Ah, but maybe there is a skeptic here this morning asking, “But where is Jesus now? Where is the final proof of His great prophecies? Why believe this pie in the sky promise when none of us have seen Christ?”
And the skeptic has a point. We are forced to walk by faith. Salvation is declared, once and for all, in the Resurrection, but the full revealing of the truth of Christ is still a future event. The final prophecies are still pending. But there is evidence, evidence of something going on, from the way the whole world numbers their years from Jesus’ birthday, to the simple fact that despite her weakness, despite her many enemies, the Church continues on. Even though the true Church never uses human power to advance herself, but only the Word of God, still, in the face of great resistance, the Church goes on. Despite its age and the myriad attacks it has suffered, Gods’ Word recorded in the Bible is still the most popular and influential book on Earth. How have these things happened, unless the Almighty is really backing up His Word and His Church?
These are powerful evidence, something unique is definitely going on. Powerful evidence, but not enough. We will not argue the skeptic into faith. But maybe, just maybe, by God’s grace, these arguments, perhaps augmented by the kindness and mercy of God’s people, maybe these will be enough to draw someone in to hear Christ’s Word of prophecy.
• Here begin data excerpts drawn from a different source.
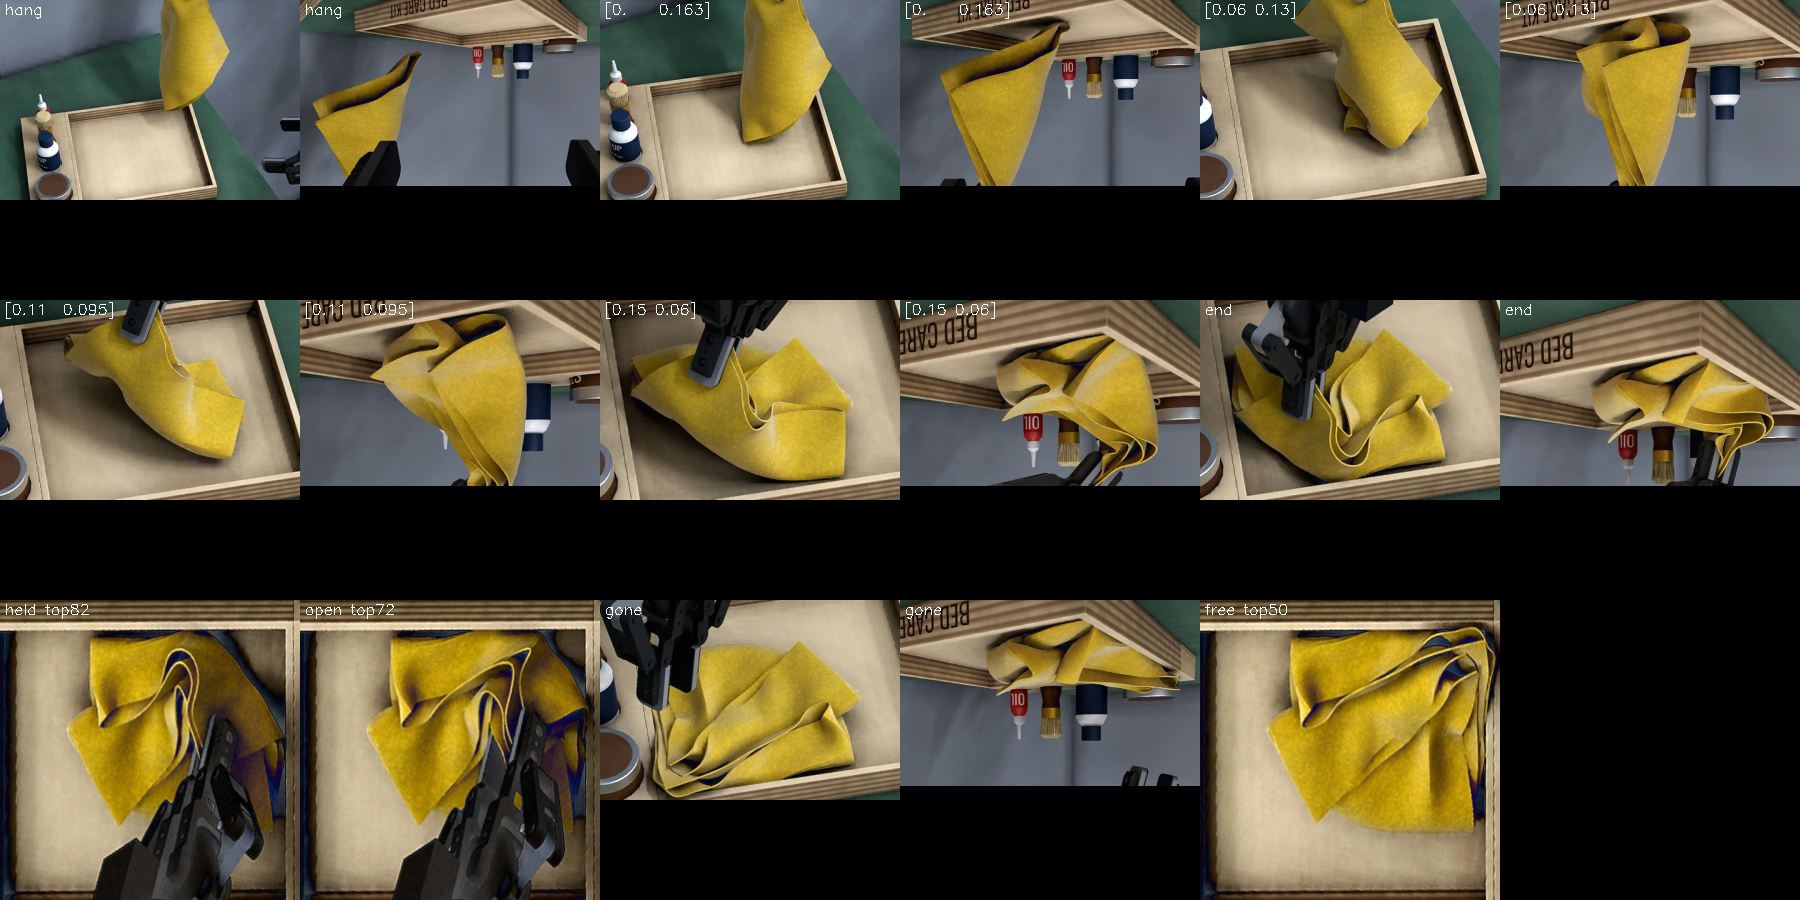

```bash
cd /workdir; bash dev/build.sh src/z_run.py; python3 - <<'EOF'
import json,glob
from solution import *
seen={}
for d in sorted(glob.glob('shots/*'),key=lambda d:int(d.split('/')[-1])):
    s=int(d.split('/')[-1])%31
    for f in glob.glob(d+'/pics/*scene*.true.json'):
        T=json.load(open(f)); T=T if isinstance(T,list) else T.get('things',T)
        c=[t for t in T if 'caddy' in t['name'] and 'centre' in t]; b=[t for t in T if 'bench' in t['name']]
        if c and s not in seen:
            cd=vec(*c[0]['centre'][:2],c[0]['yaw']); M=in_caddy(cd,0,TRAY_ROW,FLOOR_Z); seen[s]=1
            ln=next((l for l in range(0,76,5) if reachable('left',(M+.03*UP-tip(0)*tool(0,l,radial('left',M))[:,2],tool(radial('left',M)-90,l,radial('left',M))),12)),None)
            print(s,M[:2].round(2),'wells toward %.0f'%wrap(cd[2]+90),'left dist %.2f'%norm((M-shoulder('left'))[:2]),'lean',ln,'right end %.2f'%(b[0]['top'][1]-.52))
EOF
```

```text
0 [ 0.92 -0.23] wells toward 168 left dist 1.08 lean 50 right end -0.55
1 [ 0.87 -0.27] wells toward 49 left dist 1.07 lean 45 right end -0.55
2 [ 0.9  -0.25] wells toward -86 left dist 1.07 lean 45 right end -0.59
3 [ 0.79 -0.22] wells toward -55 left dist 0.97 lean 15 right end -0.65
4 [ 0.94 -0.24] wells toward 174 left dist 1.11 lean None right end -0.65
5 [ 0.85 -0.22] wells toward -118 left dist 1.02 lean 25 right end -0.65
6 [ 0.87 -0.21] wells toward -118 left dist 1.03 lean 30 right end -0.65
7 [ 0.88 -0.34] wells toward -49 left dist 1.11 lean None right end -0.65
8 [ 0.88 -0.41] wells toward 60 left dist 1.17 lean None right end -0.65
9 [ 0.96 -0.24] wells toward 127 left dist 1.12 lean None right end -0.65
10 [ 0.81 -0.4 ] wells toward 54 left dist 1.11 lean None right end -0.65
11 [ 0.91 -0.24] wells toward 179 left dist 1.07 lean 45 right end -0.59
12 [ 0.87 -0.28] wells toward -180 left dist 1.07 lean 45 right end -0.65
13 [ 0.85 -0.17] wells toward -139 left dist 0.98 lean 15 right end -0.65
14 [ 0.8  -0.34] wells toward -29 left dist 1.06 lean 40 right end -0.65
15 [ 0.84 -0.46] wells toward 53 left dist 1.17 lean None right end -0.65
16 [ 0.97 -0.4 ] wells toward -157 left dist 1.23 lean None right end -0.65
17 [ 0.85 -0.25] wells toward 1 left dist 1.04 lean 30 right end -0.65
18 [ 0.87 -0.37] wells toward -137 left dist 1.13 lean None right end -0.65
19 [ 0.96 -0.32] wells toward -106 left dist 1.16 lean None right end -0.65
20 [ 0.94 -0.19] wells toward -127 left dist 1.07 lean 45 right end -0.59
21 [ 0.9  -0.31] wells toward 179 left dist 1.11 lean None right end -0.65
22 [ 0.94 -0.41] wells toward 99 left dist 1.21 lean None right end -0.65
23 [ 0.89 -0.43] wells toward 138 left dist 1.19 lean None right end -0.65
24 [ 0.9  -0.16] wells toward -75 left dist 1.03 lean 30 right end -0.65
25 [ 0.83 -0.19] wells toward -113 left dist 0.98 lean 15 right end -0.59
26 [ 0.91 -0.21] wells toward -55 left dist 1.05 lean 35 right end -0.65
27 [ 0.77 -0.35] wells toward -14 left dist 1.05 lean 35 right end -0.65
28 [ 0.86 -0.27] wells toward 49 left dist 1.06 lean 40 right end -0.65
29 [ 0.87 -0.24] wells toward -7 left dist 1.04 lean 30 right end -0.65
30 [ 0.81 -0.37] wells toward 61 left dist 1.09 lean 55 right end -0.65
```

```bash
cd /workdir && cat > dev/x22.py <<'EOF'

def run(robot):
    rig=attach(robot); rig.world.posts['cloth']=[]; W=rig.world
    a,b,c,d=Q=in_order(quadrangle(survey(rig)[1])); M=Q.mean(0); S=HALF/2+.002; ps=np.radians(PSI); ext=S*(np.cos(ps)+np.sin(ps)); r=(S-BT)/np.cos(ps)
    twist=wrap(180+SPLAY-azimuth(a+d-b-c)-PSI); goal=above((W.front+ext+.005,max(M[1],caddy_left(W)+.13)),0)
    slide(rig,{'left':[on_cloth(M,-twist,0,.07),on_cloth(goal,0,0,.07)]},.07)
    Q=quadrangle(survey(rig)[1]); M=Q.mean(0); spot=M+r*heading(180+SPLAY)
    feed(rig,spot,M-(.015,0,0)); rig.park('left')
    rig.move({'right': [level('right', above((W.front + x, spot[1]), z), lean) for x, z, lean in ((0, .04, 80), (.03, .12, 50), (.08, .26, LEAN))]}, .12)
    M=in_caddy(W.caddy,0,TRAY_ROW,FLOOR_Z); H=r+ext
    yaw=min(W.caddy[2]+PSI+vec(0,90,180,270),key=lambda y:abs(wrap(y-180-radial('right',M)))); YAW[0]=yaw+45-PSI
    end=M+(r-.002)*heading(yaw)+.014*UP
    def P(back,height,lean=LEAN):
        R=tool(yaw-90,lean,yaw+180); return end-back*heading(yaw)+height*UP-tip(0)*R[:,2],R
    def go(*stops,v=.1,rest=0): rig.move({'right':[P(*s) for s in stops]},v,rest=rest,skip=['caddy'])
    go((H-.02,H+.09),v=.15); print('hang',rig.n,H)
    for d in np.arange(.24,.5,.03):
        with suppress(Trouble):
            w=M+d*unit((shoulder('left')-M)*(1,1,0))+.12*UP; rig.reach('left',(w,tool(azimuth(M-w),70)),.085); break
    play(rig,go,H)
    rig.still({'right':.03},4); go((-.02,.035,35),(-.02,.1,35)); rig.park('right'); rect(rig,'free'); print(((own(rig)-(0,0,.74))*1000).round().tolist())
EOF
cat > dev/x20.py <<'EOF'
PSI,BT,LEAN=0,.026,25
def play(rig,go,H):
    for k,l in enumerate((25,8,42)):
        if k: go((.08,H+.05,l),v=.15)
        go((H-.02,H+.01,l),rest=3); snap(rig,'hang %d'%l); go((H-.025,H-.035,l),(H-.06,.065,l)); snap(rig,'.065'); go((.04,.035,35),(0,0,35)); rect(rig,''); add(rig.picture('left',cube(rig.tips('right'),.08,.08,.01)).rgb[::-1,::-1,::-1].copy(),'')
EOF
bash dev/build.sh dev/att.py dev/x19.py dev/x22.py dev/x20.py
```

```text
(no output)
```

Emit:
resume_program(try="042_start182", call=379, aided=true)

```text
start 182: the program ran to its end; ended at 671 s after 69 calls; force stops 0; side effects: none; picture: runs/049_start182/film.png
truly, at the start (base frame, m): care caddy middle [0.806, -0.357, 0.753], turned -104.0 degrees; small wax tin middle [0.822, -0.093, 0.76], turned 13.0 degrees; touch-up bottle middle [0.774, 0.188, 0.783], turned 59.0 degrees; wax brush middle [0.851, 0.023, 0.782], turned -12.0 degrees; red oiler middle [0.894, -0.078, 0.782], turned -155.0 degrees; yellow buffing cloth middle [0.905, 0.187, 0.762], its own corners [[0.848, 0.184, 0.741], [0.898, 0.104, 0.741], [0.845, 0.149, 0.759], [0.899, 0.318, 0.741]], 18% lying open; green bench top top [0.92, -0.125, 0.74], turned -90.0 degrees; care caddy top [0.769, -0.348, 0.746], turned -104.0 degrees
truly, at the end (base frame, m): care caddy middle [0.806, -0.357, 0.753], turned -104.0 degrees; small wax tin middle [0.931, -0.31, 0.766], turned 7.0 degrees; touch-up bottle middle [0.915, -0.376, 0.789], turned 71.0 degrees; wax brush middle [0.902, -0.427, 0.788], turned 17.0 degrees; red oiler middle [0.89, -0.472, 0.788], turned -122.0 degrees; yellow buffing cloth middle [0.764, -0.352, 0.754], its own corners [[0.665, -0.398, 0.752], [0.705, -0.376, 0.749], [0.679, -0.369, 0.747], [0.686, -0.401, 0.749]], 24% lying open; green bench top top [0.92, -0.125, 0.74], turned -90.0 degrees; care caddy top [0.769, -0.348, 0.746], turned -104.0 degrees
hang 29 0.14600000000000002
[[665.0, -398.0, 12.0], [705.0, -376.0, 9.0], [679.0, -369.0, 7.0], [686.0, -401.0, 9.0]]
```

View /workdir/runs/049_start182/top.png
And this is when the Spirit makes faith happen, when the ears and heart of the unbelieving sinner are struck by the Word of the True Prophet, and all the doubt and resistance are swept away in a wave of confession and faith and hope. This is the Father’s gift at Christmas, your True Prophet, the Word made flesh, the hope of every sinner, come into our midst, to proclaim His mercy. God grant each of us to hear and trust His promises, for they are the Truth which gives forgiveness, and everlasting life. Amen.